/pytree

Implementation of tree-structured neural networks in PyTorch.

Primary LanguagePythonApache License 2.0Apache-2.0



PyTree implements tree-structured neural networks in PyTorch. The package provides highly generic implementations as well as efficient batching methods.

Installation

To install please run:

pip install git+https://github.com/AntoineSimoulin/pytree

Usage

Prepare constituency tree data

Data must be in the str format as detailed in the example below:

from pytree.data import prepare_input_from_constituency_tree

parse_tree_example = '(TOP (S (NP (_ I)) (VP (_ saw) (NP (_ Sarah)) (PP (_ with) (NP (_ a) (_ telescope)))) (_ .)))'
input_test, head_idx_test, head_idx_r_test, head_idx_l_test = prepare_input_from_constituency_tree(parse_tree_example)

print(input_test)
# ['[CLS]', 'I', 'saw', 'Sarah', 'with', 'a', 'telescope', '.', '[S]', '[S]', '[VP]', '[VP]', '[PP]', '[NP]']

print(head_idx_test)
# [0, 9, 11, 11, 12, 13, 13, 8, 0, 8, 9, 10, 10, 12]

print(head_idx_r_test)
# [0, 1, 1, 0, 1, 1, 0, 0, 0, 1, 0, 1, 0, 0]

print(head_idx_l_test)
# [0, 0, 0, 1, 0, 0, 1, 1, 0, 0, 1, 0, 1, 1]

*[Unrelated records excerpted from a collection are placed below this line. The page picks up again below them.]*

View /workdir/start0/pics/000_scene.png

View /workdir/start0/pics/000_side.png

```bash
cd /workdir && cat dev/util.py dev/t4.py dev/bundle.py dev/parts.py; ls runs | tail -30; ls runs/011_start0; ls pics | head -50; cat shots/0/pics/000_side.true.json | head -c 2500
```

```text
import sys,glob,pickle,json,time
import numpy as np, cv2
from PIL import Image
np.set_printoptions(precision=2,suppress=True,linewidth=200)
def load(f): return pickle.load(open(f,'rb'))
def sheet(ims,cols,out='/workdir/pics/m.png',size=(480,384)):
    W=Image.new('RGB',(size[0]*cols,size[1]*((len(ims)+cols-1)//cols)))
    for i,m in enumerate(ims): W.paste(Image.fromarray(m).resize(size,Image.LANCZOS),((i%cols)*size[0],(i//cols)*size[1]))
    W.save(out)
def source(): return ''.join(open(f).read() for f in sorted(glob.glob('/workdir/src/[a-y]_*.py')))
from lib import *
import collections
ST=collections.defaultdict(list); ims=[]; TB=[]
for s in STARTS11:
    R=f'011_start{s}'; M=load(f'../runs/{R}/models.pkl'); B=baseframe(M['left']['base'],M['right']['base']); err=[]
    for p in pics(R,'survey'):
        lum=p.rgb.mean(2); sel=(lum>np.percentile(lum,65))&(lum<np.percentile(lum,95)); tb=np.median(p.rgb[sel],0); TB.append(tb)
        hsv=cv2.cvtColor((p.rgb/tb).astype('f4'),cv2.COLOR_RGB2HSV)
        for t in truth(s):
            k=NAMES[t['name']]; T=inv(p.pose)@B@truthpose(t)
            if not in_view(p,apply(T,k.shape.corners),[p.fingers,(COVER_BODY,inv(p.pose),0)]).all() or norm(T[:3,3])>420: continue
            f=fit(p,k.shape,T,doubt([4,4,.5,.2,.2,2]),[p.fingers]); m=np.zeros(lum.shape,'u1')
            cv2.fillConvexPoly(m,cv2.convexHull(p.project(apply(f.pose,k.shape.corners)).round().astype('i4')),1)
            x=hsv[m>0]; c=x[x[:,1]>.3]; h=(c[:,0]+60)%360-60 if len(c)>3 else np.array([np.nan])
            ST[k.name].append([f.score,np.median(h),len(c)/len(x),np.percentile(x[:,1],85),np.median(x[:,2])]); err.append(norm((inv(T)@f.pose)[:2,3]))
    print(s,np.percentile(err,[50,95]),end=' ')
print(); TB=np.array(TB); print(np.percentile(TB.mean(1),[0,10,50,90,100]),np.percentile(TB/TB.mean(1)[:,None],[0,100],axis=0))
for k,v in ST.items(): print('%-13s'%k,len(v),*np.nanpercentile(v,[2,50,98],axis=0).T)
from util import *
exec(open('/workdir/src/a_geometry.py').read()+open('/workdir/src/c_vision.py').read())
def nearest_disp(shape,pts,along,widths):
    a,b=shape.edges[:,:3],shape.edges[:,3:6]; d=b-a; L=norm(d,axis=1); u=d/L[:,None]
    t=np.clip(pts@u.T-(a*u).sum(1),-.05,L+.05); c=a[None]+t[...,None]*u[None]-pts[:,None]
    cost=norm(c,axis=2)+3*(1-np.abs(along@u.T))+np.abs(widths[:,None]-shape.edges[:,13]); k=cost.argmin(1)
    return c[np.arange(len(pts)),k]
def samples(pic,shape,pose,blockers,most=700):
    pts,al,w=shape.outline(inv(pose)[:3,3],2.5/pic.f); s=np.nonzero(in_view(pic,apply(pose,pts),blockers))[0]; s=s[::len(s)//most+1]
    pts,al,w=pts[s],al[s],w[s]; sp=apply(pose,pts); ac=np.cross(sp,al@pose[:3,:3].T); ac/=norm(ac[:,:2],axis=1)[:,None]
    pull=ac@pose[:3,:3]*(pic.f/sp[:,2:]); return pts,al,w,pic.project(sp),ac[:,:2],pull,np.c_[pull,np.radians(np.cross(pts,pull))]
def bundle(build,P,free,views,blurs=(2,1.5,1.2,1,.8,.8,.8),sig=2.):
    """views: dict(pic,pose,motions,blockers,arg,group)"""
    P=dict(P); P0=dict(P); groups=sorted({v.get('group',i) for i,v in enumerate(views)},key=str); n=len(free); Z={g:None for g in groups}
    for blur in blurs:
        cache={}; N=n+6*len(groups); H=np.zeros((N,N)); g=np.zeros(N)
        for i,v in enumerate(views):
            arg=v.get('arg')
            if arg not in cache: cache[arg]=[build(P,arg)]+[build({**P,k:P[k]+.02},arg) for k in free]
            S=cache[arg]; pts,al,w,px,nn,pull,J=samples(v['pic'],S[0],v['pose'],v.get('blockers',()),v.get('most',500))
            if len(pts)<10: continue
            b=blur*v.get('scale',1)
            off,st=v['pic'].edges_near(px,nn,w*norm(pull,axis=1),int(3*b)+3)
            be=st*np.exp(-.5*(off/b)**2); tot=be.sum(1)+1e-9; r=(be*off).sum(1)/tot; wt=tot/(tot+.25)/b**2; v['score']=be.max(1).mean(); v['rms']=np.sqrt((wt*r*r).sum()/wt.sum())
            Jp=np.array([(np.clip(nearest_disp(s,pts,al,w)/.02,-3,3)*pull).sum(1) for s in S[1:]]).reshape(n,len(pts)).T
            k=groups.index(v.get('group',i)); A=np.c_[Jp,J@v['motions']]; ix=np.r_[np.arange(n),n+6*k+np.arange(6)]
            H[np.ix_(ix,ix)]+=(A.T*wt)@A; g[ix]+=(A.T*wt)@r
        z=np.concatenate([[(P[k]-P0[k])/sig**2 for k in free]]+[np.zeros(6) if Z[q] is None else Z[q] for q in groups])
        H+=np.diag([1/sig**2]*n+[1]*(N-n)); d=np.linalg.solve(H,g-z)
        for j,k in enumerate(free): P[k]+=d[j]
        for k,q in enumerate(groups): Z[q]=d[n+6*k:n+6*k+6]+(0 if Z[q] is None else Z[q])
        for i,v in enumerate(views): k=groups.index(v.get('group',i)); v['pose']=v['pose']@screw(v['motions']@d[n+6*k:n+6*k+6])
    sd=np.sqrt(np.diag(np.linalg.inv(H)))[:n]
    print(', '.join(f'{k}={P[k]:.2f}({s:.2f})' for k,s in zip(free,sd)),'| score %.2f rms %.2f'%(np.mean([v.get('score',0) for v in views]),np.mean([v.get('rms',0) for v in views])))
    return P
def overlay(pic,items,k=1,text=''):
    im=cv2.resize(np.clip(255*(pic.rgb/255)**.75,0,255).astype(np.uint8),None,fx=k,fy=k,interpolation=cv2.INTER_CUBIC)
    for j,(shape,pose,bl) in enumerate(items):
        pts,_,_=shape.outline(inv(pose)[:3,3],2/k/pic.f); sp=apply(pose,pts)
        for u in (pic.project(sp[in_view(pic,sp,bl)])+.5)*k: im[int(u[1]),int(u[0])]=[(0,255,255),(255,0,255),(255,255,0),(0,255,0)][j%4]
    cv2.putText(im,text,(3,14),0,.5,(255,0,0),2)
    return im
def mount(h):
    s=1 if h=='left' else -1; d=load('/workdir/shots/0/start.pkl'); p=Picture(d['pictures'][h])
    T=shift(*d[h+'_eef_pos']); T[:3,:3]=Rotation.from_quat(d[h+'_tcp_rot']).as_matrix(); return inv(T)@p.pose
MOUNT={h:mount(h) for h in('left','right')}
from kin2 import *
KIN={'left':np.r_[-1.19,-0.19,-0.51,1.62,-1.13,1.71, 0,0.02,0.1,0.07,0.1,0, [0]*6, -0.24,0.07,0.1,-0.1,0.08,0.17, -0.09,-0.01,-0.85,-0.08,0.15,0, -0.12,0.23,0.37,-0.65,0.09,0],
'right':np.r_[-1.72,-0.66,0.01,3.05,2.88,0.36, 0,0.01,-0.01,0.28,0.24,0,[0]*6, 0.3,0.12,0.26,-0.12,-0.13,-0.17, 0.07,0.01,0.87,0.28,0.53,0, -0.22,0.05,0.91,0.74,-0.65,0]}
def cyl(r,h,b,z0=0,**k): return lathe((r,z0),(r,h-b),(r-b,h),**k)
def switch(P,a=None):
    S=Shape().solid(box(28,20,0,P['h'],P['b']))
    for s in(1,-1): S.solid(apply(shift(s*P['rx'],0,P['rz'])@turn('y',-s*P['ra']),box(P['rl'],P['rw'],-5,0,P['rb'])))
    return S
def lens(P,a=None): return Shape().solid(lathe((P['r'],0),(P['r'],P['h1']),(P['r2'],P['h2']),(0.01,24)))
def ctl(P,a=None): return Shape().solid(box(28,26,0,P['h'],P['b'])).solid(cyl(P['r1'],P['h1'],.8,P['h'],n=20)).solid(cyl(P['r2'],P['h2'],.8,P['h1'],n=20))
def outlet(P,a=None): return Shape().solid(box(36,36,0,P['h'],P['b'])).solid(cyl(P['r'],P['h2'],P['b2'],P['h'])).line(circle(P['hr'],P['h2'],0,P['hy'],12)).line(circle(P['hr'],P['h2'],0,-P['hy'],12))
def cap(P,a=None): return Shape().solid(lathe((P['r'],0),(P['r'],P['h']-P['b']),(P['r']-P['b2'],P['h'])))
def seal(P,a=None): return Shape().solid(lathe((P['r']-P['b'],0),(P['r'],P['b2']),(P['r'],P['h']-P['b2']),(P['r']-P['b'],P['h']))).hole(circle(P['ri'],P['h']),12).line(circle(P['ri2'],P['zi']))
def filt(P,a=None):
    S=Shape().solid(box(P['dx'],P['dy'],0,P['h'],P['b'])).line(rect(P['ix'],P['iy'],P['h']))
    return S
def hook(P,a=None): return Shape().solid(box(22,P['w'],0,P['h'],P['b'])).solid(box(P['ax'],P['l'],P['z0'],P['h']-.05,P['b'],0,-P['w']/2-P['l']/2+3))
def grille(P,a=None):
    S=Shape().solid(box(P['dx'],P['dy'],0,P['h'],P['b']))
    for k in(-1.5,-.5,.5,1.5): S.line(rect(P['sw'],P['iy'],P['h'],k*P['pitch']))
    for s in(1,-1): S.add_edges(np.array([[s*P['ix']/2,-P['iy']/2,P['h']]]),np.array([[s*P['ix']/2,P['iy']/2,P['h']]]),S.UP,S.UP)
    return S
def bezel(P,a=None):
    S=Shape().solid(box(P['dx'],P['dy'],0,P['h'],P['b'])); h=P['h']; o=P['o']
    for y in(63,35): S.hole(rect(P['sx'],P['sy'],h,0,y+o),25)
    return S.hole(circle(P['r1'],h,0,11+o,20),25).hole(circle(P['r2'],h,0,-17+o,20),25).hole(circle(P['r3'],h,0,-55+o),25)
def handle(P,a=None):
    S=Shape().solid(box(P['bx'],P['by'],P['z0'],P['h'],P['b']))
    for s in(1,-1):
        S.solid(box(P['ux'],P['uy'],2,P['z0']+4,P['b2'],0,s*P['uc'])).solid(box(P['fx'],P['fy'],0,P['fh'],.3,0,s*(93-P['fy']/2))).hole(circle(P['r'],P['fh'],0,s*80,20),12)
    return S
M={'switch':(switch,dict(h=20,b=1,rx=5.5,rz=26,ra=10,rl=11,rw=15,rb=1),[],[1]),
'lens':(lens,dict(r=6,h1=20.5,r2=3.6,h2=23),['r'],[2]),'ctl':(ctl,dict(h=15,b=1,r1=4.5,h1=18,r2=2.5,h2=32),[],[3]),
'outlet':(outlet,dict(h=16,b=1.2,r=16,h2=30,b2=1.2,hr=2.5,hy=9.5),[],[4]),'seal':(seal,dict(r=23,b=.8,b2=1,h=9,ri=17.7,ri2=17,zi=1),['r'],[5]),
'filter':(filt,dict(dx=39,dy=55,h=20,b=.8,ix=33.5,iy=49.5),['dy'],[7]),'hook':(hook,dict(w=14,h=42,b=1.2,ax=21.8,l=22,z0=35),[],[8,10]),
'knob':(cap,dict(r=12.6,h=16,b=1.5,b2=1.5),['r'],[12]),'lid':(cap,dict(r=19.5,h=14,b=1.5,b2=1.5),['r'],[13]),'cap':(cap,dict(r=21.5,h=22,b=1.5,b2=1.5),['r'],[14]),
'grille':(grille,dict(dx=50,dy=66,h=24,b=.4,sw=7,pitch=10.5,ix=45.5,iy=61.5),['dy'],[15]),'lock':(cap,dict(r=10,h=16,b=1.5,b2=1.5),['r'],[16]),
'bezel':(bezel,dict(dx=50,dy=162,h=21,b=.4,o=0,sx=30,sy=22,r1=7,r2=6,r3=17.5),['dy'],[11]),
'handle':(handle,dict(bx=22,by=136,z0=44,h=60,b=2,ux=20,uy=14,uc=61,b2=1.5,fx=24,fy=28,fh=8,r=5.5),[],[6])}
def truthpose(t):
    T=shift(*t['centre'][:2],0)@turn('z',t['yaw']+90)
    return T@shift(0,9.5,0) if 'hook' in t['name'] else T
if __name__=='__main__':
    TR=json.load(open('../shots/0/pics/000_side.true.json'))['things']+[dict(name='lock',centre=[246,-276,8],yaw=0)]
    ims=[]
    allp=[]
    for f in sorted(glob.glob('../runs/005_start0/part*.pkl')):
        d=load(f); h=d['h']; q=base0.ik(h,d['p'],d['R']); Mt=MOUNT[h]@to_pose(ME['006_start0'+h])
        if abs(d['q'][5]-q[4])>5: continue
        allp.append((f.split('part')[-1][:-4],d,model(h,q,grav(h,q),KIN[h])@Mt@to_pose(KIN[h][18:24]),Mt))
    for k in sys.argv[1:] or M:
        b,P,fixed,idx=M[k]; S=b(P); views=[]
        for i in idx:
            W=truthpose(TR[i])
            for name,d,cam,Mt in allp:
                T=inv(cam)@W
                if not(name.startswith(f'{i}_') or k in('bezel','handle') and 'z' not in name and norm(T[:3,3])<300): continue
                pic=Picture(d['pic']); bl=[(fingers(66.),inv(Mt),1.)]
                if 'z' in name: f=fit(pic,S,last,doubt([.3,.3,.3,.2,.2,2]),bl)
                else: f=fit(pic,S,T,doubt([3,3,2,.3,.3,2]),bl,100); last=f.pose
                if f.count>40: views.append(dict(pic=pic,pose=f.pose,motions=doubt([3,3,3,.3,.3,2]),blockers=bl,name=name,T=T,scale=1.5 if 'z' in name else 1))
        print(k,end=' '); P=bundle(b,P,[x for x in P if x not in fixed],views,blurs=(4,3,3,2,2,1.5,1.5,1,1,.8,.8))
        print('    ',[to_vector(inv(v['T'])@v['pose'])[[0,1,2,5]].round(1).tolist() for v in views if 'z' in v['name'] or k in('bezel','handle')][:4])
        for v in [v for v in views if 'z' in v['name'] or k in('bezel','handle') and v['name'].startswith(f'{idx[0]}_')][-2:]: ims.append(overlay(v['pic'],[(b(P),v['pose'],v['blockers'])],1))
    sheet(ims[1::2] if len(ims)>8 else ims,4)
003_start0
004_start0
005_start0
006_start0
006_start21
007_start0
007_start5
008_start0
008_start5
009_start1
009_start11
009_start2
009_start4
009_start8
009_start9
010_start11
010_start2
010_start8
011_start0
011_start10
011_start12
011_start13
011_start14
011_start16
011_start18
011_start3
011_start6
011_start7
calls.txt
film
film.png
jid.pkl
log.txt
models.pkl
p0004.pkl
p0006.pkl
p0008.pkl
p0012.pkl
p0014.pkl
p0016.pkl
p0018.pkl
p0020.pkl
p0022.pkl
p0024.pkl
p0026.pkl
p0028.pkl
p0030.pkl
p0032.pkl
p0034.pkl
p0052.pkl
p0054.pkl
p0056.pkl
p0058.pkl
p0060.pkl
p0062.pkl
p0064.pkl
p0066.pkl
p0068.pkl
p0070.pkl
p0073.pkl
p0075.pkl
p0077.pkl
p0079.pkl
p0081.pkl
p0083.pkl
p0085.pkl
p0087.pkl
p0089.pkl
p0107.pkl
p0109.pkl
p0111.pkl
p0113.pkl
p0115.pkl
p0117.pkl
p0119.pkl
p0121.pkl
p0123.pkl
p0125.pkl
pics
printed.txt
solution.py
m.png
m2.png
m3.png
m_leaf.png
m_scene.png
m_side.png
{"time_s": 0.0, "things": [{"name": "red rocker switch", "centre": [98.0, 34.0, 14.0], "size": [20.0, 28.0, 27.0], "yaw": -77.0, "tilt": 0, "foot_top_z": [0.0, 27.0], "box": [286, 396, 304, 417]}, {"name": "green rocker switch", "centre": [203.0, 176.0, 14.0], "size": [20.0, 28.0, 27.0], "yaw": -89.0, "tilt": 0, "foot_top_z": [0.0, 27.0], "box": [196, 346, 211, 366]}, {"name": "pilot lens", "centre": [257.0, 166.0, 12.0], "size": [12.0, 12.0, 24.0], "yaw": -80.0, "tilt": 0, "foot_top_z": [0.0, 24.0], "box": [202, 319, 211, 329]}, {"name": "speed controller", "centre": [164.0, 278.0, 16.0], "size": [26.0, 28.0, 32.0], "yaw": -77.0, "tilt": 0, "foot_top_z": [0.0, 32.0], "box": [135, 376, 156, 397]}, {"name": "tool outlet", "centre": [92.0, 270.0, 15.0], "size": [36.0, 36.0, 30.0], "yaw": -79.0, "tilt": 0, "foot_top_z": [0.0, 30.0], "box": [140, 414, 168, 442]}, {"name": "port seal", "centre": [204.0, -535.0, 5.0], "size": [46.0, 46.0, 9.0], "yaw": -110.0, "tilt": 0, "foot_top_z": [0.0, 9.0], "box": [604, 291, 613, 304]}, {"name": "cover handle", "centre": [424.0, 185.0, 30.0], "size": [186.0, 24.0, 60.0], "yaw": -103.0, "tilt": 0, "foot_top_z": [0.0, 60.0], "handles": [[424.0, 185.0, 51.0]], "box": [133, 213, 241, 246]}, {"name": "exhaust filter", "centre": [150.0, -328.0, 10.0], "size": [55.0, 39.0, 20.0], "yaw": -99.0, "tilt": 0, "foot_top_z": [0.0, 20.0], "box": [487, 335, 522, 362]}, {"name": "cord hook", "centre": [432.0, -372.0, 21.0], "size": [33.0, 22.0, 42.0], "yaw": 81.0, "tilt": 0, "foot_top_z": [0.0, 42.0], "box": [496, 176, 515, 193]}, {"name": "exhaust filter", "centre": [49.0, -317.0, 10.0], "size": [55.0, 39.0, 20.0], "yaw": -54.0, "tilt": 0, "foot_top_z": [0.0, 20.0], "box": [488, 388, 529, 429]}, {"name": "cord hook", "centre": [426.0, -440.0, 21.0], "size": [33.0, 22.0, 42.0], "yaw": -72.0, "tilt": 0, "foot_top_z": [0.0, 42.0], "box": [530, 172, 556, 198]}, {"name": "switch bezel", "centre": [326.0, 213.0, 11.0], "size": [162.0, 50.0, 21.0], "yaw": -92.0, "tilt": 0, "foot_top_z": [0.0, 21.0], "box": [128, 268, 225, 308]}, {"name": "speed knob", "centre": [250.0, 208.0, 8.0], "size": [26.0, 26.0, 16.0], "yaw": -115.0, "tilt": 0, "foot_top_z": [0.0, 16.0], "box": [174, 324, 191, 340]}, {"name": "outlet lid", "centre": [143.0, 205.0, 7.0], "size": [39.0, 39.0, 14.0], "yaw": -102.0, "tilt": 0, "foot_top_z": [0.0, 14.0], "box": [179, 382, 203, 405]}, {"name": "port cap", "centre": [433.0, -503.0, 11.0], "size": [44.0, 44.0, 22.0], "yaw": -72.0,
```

Prepare dependency tree data

Data must be in the conll-X format as detailed in the example below:

from pytree.data import prepare_input_from_dependency_tree

parse_tree_example = """1	I	_	_	_	_	2	nsubj	_	_
2	saw	_	_	_	_	0	root	_	_
3	Sarah	_	_	_	_	2	dobj	_	_
4	with	_	_	_	_	2	prep	_	_
5	a	_	_	_	_	6	det	_	_
6	telescope	_	_	_	_	4	pobj	_	_
7	.	_	_	_	_	2	punct	_	_
"""
input_test, head_idx_test = prepare_input_from_dependency_tree(parse_tree_example)

print(input_test)
# ['[CLS]', 'I', 'saw', 'Sarah', 'with', 'a', 'telescope', '.']

print(head_idx_test)
# [0, 2, 0, 2, 2, 6, 4, 2]

Prepare data

You may encode the word with GloVe emebddings :

from pytree.data.glove_tokenizer import GloveTokenizer

glove_tokenizer = GloveTokenizer(glove_file_path='./glove.6B.300d.txt', vocab_size=10000)
input_test = glove_tokenizer.convert_tokens_to_ids(input_test)
print(input_test)
# [1, 1, 824, 1, 19, 9, 1, 4]

Then prepare the data:

from pytree.data.utils import build_tree_ids_n_ary

tree_ids_test, tree_ids_test_r, tree_ids_test_l = build_tree_ids_n_ary(head_idx_test, head_idx_r_test, head_idx_l_test)
inputs = {'input_ids': torch.tensor(input_test).unsqueeze(0),
          'tree_ids': torch.tensor(tree_ids_test).unsqueeze(0),
          'tree_ids_r': torch.tensor(tree_ids_test_r).unsqueeze(0),
          'tree_ids_l': torch.tensor(tree_ids_test_l).unsqueeze(0)}

And apply the model:

from pytree.models import NaryConfig, NaryTree

config = NaryConfig()
tree_encoder = NaryTree(config)

(h, c), h_root = tree_encoder(inputs)
print(h)
# tensor([[[ 0.0000,  0.0000,  0.0000,  ...,  0.0000,  0.0000,  0.0000],
#          [ 0.0113, -0.0066,  0.0089,  ...,  0.0064,  0.0076, -0.0048],
#          [ 0.0110, -0.0073,  0.0110,  ...,  0.0070,  0.0046, -0.0049],
#          ...,
#          [ 0.0254, -0.0138,  0.0224,  ...,  0.0131,  0.0148, -0.0143],
#          [ 0.0346, -0.0172,  0.0281,  ...,  0.0140,  0.0198, -0.0267],
#          [ 0.0247, -0.0126,  0.0201,  ...,  0.0116,  0.0162, -0.0184]]],
#        grad_fn=<SWhereBackward>)

print(h_root.shape)
# torch.Size([150])

We also provide a full demonstration with the SICK dataset and batched processing in the examples folder.